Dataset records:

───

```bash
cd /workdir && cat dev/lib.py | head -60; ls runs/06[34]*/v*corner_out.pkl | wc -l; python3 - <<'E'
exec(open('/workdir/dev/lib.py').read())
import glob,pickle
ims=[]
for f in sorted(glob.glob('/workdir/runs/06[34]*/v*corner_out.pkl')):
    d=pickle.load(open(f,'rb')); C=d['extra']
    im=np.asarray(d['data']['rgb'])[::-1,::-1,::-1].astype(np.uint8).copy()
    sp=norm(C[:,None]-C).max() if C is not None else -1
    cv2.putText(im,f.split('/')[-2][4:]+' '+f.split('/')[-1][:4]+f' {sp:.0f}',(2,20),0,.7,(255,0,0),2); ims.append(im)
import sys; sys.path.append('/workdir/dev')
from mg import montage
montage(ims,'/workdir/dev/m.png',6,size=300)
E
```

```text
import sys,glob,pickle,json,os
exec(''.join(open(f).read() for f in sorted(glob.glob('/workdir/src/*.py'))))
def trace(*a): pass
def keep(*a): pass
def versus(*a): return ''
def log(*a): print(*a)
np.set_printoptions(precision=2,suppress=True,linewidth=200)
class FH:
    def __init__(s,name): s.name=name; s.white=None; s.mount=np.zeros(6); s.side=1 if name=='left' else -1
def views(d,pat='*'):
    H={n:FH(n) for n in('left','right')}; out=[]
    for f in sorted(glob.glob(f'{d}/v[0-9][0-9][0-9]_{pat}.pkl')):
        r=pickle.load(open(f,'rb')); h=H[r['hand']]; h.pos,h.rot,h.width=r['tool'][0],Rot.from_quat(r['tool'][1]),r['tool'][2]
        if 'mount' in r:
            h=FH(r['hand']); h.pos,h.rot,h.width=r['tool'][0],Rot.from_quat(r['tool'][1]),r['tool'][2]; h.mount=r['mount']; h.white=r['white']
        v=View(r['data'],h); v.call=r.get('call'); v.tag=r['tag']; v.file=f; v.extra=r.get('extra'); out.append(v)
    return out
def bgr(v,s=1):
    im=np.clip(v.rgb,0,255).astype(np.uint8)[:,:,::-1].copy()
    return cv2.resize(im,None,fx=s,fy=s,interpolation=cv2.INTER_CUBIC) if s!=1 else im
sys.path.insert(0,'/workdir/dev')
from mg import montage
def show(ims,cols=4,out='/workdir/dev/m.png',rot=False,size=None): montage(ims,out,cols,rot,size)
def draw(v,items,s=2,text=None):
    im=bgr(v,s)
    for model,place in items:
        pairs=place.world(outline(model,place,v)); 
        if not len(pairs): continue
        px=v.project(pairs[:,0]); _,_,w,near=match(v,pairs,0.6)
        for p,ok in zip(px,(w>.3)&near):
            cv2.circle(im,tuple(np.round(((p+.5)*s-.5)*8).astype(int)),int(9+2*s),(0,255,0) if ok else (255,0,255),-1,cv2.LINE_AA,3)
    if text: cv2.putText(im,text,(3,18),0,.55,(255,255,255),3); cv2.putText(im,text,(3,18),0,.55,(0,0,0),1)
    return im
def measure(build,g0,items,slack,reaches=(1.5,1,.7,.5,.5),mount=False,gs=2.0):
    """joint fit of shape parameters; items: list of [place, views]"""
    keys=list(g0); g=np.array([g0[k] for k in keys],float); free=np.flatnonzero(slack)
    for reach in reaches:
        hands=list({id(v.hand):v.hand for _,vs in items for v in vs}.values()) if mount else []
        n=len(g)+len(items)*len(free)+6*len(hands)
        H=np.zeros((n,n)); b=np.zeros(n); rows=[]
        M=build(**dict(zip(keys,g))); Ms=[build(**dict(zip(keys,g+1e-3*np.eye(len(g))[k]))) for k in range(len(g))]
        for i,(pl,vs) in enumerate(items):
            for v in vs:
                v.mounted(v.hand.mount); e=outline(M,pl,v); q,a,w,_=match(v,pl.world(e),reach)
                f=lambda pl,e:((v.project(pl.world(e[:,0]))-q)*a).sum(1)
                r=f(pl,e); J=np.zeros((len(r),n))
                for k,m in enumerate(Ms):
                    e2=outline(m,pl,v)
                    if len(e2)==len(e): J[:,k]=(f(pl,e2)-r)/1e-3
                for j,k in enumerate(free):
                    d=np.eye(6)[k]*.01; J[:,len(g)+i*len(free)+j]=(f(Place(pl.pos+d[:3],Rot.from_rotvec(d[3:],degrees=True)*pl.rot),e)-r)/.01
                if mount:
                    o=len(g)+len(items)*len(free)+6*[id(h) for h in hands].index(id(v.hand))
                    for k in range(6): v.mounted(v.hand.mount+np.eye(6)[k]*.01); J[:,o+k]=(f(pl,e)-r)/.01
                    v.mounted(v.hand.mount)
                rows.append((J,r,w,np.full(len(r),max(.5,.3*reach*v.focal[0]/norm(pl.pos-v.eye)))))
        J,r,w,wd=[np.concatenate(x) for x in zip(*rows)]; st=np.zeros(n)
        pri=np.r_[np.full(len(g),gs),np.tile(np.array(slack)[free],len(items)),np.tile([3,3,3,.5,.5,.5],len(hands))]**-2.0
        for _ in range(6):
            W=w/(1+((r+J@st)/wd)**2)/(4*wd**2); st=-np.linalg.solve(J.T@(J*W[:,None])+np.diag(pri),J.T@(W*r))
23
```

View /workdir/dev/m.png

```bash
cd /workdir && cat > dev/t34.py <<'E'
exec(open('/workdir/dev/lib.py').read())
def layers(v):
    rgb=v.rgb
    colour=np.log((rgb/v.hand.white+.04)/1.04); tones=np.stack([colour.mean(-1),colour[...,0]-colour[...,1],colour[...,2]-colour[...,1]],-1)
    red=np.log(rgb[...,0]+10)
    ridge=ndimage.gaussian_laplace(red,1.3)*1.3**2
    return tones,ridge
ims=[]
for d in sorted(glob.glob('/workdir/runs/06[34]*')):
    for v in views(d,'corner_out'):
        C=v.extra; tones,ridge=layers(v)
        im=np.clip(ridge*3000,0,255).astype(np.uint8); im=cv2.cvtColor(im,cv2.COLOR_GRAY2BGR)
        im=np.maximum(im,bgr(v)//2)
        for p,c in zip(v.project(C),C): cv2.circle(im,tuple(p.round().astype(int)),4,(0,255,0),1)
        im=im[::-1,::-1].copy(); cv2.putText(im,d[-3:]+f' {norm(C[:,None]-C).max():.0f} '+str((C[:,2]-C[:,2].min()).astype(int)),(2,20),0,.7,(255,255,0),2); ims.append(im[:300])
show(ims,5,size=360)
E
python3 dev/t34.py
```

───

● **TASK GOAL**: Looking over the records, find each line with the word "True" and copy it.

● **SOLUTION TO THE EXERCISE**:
np.set_printoptions(precision=2,suppress=True,linewidth=200)
                    d=np.eye(6)[k]*.01; J[:,len(g)+i*len(free)+j]=(f(Place(pl.pos+d[:3],Rot.from_rotvec(d[3:],degrees=True)*pl.rot),e)-r)/.01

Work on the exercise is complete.